Please Listen to Teachers: It’s Not Safe to Go Back to School Yet

Opinion | Remote Learning

Please Listen to Teachers: It’s Not Safe to Go Back to School Yet

By Danielle Arnold-Schwartz     Jul 13, 2020

Please Listen to Teachers: It’s Not Safe to Go Back to School Yet

I have been sensing that maybe the American public is being kept in the dark about certain things regarding this pandemic. I’m not sure this is it, but the Twitter thread below sure stopped me in my tracks.

Lawrence Gostin, the director of the WHO Center on Public Health and Human Rights, believes we will not have a semblance of normalcy until summer 2022. I wasn’t expecting that. He reminds us all that, “Mother nature has unleashed a major force that we don’t fully understand.”

Why isn’t this in the news? How do we live until this pandemic is a thing of the past? What do we do about educating children? One thing I do know for sure is this: We cannot send children, teachers and school staff into buildings and classrooms while not knowing what the experts know.
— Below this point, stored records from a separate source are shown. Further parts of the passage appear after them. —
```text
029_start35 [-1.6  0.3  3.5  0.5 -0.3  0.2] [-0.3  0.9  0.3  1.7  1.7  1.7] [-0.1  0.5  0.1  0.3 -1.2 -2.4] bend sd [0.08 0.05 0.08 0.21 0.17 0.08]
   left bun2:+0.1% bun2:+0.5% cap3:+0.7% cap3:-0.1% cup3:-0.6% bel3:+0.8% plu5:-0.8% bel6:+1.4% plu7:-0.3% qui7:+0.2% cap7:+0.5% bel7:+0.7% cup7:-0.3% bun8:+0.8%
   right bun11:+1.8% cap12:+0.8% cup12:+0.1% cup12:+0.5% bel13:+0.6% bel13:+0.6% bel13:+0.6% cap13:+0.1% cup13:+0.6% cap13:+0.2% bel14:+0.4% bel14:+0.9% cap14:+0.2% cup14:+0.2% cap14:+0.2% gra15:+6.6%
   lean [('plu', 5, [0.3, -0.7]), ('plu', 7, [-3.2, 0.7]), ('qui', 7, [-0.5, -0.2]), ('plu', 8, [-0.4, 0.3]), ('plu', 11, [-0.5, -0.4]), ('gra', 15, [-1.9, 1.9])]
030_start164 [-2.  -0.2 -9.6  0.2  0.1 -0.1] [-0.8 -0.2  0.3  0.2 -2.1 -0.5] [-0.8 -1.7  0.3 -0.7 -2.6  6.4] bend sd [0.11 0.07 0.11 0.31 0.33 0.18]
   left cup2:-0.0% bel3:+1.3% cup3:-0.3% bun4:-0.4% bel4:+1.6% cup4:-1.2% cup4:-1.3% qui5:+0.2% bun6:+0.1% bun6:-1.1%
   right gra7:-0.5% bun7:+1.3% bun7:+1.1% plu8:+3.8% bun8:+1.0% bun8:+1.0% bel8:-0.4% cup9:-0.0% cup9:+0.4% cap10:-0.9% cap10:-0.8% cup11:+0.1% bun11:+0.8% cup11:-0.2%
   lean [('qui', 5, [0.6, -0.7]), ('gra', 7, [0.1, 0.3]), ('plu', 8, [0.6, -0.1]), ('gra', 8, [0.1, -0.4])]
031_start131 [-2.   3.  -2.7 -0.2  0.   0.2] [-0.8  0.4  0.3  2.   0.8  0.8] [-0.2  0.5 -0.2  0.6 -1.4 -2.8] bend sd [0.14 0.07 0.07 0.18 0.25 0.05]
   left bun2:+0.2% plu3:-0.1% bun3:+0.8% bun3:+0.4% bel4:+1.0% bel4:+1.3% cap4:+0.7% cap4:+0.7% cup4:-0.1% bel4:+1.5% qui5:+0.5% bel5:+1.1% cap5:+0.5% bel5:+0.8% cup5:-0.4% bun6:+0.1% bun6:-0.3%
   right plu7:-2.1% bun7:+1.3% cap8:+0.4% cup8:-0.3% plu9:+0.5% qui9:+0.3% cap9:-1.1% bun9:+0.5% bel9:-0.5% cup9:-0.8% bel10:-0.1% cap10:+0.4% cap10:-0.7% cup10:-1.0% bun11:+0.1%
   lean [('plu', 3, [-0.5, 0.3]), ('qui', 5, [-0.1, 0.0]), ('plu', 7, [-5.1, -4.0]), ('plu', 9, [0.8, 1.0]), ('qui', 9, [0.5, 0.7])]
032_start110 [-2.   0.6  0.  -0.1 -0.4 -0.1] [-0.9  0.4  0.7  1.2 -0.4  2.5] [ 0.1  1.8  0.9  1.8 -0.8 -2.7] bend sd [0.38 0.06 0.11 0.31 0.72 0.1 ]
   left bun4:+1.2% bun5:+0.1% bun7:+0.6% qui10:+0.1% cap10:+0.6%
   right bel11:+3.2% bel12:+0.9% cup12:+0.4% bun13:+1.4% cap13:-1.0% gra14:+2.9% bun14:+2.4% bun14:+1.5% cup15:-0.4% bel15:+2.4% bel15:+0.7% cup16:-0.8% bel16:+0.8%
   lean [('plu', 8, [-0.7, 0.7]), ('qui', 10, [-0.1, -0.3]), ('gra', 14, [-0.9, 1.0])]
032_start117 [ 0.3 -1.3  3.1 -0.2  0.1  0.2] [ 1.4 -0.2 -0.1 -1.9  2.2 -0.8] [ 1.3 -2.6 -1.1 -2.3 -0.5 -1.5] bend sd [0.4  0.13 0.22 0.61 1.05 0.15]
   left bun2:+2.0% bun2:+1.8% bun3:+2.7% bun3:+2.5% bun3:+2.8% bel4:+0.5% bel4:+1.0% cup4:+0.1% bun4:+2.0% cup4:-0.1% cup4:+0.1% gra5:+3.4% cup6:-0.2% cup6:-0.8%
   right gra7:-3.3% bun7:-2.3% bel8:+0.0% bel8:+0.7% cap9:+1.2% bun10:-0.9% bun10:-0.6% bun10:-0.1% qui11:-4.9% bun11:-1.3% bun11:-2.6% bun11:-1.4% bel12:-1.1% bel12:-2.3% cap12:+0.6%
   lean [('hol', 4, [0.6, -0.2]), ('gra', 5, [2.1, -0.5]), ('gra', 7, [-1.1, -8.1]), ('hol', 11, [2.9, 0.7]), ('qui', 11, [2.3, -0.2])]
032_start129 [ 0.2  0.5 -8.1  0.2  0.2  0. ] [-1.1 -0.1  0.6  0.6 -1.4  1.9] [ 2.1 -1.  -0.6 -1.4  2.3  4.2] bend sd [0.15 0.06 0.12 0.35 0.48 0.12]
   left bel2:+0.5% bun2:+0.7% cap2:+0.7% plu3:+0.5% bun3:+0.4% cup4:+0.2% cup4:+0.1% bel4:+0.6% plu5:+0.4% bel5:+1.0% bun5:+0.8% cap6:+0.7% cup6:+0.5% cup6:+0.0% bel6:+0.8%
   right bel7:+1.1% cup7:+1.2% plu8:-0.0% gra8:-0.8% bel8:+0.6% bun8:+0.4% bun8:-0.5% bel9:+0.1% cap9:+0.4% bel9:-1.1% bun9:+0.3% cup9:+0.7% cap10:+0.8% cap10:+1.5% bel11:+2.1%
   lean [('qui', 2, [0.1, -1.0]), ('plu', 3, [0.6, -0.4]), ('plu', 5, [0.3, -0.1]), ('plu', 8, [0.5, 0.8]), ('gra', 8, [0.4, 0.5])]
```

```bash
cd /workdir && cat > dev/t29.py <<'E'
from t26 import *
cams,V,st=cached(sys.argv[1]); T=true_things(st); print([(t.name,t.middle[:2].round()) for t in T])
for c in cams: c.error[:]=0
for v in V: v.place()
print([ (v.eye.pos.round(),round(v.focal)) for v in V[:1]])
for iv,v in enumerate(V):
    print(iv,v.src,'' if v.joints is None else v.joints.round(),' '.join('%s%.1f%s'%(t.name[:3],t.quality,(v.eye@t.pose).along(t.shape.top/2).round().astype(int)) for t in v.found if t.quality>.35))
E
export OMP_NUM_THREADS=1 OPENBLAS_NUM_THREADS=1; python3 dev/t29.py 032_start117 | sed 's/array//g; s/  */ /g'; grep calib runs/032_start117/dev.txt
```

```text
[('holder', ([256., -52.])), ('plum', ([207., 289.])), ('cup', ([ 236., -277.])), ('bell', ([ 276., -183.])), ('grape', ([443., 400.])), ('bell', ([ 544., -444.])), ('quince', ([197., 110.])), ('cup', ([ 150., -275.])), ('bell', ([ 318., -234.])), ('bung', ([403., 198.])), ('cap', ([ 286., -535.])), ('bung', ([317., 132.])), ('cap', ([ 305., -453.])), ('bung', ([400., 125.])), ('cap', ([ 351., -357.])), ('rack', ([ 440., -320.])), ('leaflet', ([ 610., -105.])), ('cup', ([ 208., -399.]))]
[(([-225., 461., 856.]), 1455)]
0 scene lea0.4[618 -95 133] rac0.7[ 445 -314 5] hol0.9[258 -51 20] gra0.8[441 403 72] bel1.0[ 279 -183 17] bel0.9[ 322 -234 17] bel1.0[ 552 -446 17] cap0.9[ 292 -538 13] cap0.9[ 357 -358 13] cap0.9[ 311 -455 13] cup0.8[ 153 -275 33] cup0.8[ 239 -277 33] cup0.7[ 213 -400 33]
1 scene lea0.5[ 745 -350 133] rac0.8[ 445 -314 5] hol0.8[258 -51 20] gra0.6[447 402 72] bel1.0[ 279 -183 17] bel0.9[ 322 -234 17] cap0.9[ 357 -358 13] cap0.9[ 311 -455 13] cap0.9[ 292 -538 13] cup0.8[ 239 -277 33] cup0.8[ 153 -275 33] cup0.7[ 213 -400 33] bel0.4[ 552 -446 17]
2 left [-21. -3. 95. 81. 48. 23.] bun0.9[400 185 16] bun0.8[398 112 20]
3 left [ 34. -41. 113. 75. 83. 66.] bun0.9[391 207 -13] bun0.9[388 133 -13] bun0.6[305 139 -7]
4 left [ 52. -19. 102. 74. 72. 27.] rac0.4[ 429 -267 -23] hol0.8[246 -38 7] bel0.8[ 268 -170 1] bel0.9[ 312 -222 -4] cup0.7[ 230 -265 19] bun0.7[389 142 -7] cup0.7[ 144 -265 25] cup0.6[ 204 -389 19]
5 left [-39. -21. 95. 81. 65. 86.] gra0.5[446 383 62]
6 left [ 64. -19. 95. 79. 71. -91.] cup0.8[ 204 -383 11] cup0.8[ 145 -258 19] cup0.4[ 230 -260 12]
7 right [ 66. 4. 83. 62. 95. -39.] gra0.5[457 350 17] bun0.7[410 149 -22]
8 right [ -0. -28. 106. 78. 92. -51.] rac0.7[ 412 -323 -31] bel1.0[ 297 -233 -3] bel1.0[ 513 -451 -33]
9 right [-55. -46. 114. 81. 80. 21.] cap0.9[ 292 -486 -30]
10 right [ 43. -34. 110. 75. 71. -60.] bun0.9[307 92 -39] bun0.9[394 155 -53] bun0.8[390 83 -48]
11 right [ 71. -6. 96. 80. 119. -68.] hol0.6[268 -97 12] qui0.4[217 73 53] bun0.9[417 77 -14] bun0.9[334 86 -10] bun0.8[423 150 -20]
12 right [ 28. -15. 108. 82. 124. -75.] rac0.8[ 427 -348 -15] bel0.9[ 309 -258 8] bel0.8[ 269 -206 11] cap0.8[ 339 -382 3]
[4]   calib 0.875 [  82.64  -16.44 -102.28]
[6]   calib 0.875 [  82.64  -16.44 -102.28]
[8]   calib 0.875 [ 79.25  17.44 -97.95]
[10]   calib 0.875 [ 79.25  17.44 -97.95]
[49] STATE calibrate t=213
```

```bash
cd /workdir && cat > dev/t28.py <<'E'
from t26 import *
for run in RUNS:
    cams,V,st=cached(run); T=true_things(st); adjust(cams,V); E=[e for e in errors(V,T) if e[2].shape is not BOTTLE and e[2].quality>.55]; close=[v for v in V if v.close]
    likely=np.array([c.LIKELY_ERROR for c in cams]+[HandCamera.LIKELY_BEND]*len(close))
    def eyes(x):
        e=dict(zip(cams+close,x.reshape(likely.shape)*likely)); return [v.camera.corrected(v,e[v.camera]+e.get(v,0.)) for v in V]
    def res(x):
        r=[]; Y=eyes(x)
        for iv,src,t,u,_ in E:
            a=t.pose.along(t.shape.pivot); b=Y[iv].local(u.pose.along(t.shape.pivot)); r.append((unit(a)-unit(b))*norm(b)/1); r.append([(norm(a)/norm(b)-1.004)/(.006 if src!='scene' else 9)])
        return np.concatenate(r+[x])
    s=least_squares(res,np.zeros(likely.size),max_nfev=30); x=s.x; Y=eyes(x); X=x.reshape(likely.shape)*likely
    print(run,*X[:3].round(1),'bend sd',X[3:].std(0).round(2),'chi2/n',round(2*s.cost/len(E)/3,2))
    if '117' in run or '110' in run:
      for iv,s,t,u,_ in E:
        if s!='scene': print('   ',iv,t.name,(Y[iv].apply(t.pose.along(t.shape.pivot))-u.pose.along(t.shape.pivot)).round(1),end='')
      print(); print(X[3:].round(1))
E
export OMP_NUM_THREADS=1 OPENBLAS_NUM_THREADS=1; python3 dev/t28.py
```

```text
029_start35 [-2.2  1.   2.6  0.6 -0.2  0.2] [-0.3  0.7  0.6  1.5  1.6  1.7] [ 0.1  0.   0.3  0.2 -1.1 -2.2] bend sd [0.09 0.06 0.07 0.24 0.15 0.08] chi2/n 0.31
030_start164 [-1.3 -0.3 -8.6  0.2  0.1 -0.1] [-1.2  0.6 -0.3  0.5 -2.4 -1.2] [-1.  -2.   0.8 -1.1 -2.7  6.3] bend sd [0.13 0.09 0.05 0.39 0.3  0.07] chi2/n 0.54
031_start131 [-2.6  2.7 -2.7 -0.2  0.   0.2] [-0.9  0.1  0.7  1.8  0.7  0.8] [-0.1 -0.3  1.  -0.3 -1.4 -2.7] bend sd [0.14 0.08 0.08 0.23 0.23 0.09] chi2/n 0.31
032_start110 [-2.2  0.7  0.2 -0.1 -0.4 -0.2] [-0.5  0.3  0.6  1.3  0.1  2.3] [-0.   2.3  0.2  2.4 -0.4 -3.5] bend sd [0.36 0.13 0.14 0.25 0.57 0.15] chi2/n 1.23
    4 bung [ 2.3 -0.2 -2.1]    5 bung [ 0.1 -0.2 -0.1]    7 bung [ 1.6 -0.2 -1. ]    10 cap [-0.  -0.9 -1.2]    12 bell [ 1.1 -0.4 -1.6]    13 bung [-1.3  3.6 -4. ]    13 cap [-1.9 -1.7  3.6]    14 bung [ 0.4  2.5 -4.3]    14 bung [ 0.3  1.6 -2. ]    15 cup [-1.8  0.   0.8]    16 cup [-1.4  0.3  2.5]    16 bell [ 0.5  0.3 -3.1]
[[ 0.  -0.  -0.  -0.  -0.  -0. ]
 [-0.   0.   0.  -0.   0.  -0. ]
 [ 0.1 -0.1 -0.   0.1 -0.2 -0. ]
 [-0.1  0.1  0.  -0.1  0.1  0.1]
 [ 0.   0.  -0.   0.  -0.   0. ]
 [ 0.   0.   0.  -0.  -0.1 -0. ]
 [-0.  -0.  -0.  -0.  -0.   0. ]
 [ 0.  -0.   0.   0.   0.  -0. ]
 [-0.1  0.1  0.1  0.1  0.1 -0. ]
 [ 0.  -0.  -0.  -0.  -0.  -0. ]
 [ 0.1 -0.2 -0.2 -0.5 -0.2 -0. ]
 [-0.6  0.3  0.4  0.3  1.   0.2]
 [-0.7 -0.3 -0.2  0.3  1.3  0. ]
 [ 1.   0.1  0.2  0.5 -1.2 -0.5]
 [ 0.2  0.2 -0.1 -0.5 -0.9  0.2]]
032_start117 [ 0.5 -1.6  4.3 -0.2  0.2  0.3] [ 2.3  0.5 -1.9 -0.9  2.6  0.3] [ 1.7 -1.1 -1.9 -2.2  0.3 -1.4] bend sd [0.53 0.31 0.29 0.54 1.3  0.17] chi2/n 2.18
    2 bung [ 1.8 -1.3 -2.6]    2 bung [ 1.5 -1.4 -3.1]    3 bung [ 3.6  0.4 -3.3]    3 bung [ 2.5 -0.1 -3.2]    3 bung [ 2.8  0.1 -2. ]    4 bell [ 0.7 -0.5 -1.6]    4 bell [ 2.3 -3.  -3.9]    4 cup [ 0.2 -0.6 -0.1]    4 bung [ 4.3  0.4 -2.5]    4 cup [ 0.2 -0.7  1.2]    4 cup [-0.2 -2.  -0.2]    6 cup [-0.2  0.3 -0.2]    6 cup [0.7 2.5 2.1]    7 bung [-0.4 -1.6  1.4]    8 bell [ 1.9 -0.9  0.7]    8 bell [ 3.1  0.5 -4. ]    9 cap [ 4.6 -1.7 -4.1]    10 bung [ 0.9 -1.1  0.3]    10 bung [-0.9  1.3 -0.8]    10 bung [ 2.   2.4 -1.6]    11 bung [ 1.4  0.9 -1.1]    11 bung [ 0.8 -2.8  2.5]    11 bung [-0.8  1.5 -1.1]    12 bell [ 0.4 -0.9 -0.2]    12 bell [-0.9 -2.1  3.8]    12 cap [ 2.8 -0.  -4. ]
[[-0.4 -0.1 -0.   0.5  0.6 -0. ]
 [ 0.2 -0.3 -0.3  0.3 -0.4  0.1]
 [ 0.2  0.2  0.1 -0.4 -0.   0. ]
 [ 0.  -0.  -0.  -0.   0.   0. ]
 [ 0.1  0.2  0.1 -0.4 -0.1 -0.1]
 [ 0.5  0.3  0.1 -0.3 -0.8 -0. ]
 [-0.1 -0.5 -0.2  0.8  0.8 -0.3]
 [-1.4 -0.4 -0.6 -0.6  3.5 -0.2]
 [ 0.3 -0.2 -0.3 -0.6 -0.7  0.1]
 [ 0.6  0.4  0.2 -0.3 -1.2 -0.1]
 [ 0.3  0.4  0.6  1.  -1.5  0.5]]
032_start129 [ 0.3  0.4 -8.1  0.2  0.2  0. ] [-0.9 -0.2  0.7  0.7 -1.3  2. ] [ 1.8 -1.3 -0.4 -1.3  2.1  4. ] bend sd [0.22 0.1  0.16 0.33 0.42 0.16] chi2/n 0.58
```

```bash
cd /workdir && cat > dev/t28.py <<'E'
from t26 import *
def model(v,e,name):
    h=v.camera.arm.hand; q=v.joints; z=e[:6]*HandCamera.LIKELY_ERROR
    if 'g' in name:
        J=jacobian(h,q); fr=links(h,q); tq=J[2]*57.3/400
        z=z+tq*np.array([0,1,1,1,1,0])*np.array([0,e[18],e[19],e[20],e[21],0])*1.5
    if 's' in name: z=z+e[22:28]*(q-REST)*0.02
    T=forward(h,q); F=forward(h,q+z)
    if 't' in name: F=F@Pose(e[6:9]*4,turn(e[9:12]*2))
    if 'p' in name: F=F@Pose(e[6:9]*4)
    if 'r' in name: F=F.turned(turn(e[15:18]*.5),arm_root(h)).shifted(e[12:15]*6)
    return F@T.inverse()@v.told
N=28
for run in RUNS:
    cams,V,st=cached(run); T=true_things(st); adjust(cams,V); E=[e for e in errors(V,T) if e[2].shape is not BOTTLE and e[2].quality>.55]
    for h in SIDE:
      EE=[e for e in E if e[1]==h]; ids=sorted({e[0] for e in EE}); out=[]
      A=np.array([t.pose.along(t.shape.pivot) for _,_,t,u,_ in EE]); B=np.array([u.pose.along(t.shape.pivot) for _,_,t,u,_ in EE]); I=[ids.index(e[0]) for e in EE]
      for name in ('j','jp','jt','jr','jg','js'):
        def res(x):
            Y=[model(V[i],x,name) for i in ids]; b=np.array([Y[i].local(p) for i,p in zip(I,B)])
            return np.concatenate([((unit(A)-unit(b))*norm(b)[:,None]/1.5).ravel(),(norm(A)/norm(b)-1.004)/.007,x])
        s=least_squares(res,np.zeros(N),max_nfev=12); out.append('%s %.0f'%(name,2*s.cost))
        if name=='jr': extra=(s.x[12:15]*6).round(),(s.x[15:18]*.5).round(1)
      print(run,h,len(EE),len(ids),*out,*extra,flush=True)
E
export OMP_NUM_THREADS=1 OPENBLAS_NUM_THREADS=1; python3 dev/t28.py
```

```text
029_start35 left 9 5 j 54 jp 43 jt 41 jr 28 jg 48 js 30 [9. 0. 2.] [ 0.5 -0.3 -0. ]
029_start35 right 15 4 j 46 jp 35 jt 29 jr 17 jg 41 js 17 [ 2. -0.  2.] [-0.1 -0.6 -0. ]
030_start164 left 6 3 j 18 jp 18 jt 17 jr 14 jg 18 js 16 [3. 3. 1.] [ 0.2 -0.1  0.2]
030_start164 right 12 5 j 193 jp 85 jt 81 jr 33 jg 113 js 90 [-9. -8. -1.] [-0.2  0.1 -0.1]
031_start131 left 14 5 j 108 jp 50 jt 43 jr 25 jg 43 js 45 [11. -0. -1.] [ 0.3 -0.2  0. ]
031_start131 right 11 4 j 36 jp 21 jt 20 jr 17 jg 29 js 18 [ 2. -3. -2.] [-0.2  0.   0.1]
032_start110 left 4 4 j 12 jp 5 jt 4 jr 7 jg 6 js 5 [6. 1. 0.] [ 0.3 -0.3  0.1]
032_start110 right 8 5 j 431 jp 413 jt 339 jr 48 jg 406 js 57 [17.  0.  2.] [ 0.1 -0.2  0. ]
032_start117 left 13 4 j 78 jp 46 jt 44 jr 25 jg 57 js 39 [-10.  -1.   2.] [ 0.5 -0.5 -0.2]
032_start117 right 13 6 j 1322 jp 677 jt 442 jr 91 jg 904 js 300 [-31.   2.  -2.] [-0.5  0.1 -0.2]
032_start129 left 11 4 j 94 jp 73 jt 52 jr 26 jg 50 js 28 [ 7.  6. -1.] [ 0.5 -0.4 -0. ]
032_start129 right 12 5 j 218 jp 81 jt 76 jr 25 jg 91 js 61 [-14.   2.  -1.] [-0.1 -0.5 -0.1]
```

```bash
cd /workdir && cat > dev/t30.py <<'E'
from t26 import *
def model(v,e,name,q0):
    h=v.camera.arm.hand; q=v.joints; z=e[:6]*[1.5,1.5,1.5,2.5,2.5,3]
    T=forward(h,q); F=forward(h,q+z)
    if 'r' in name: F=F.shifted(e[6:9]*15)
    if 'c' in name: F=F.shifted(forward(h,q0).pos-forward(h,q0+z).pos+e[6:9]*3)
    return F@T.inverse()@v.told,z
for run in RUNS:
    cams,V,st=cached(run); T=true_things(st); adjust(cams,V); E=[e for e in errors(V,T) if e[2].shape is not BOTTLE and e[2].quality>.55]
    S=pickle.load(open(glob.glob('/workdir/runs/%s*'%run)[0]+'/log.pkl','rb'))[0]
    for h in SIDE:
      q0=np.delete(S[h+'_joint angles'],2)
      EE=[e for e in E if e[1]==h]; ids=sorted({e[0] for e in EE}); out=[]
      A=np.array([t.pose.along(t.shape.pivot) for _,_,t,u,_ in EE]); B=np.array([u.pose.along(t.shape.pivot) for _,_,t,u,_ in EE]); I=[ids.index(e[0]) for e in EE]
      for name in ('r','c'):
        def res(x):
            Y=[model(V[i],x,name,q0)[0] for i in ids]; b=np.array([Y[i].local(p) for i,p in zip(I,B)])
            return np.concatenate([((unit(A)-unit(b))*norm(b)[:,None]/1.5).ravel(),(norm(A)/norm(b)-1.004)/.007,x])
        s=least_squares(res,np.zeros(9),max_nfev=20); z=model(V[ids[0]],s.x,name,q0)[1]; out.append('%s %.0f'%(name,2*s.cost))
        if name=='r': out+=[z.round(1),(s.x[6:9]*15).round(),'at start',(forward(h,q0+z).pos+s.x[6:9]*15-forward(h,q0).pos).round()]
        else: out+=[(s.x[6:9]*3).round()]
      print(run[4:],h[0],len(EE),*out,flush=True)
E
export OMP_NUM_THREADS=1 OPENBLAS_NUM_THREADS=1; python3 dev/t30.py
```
I have never been a fan of cyberlearning in lieu of in-person learning, except in specific circumstances. A global pandemic is the perfect time to give it a go. Ed tech companies can play an important part in improving the online experience for our children. Nothing can be more important with COVID-19 at each of our doorsteps. We must be ethical and rely on science as we try to help our communities stay healthy and alive.

When the director of the WHO Center on Public Health and Human Rights, who happens to also be a chaired professor of global health law at Georgetown Law, tells us that summer of 2022 is his best estimate of when our lives may resemble anything considered normal, we should listen to him.

Yes, the economy matters. That said, let’s put our minds together and figure out how to carry on as this pandemic waxes and wanes over the next couple of years.

You know who needs a voice in this conversation? Teachers.

I agree with the tweet above from Chicago public school teacher Dave Stieber. We can’t rely on wishful thinking, and we certainly cannot trust the U.S. Secretary of Education. Please trust the teachers. When we enter the classroom we know we are in loco parentis. In effect, the schools act in place of the parent or instead of the parent. We should be protecting your kids the way we would protect our own.

When children enter the school building, we assume custody of students and, at the same time, the students are deprived of the protection of their parents.

We want to keep your children and your family as safe as possible, just like we do with our own. Let’s stop attacking one another on social media and help each other figure out how to improve online learning until it is safe to return to school in person. We can do this.